L’Algérie a toujours était classée parmi les pays pétroliers qui pratiquent des tarifs de carburants les plus bas. Ce statut n’a pas empêché l’Etat à ajuster graduellement ses prix depuis 2016.

Ainsi, de 2016 à 2020, les prix du carburant à la pompe ont enregistré des augmentations graduelles, en fonction des artifices fiscaux introduits dans les lois des finances. Cette décision d’entamer les hausses des prix du carburant a été enclenchée au lendemain du choc pétrolier de 2014.

Depuis, l’État a décidé de lever le pied sur le soutien au prix des carburants, en commençant par augmenter la TVA des produits pétroliers, qui passe ainsi de 7 à 17%. Ce qui a provoqué une cascade d’augmentations des tarifs des produits pétroliers.

Ainsi, le prix de l’essence super qui était de 23,00 dinars le litre monte à 31,42 dinars, après les premières augmentations de 2016. Aussi, l’essence normale qui était à 21,20 dinars, passe à 28,45 dinars, et l’essence sans plomb qui se vendait à 22,60 dinars, augment à 31,02. Enfin, le gasoil qui était à 13,70 dinars augmente et passe à 18,76 dinars le litre.

Une année après, en 2017, une autre augmentation des prix du carburant est encore décidée par le gouvernement. L’essence normale passe ainsi, à 32,69 dinars, le super à 35,72 et le sans plomb à 35,33. Le gasoil, quant à lui passe à 20,42 dinars.

Mais cette augmentation des prix est presque devenue une habitude, puisqu’elle a suivi ce même rythme durant deux années consécutives. Au moment où les Algériens s’attendaient à une autre hausse, la loi de finances de 2018 est venue préciser ses attentes.

Ainsi, une troisième augmentation a été effectuée pour l’année 2018. L’essence normale passe donc à 38,94 dinars le litre, le super à 41,97 dinars, et le sans plomb à 41,62 dinars le litre. Le litre du gasoil, quant à lui passe à 23,06 dinars.

Les hausses reprennent en mi-2020

Après les augmentations de 2018, la loi de finance de 2019 n’a pas connu dans ses articles une éventuelle augmentation, ni pour le carburant ni pour d’autres taxes. C’était une loi qui obéissait à une conjoncture politique en préparation à un cinquième mandat présidentiel de Bouteflika.

Mais, la réalité économique, et même politique, ont fait qu’une autre augmentation des prix des produits pétroliers était nécessaire. Quoique cette décision ne soit pas prise en compte dans la loi de finance de 2020, le PLFC  est venu rectifier le tir. Notamment après la chute drastique des cours du pétrole, en raison de la pandémie mondiale du coronavirus.

Ainsi, de nouvelles hausses sont venues s’ajouter à celles pratiquée en 1018. L’essence normale est ainsi portée à 41,94 dinars le litre, le super à 44,97 dinars et le sans plomb à 44 dinars. Le prix du diesel a atteint les 28,06 dinars.

Cette nouvelle grille des prix remet au goût du jour le projet de révision du dispositif des subventions généralisées. Comme en 2016 et 2018, l’État justifie cette hausse des prix par une « surconsommation énergétique », ainsi que par les besoins de sa rationalisation.

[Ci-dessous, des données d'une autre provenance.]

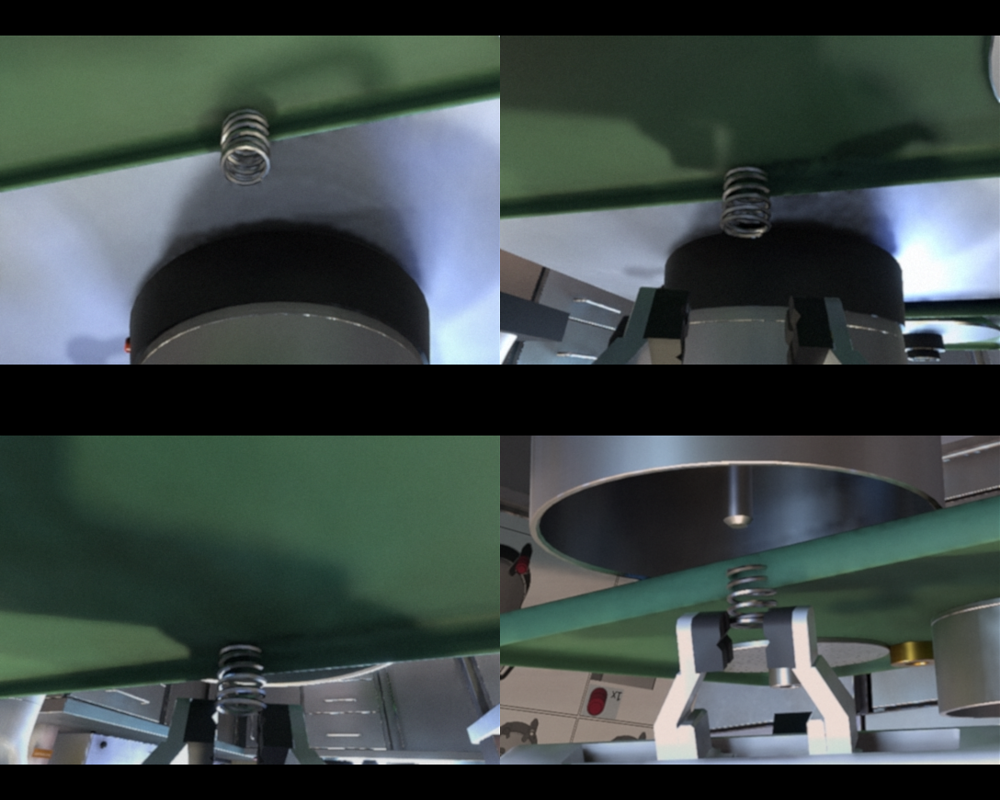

Le ministre des Finances, Abderrahmane Raouya, lors d’une plénière au Conseil de la nation, consacrée au débat du PLFC 2020, avait indiqué que L’augmentation des prix des carburants, permettra de « réduire la surconsommation de cette matière essentielle et aussi la subvention indirecte de l’Etat à ce produit ».

Il  à affirmé aussi que cette hausse poussera l’orientation des consommateurs vers l’utilisation du GPL (gaz de pétrole liquéfié).  Un carburant qui n’a pas changé de prix (9 dinars le litre) et qui connait une nette augmentation de sa consommation depuis les augmentations des prix des autres carburants.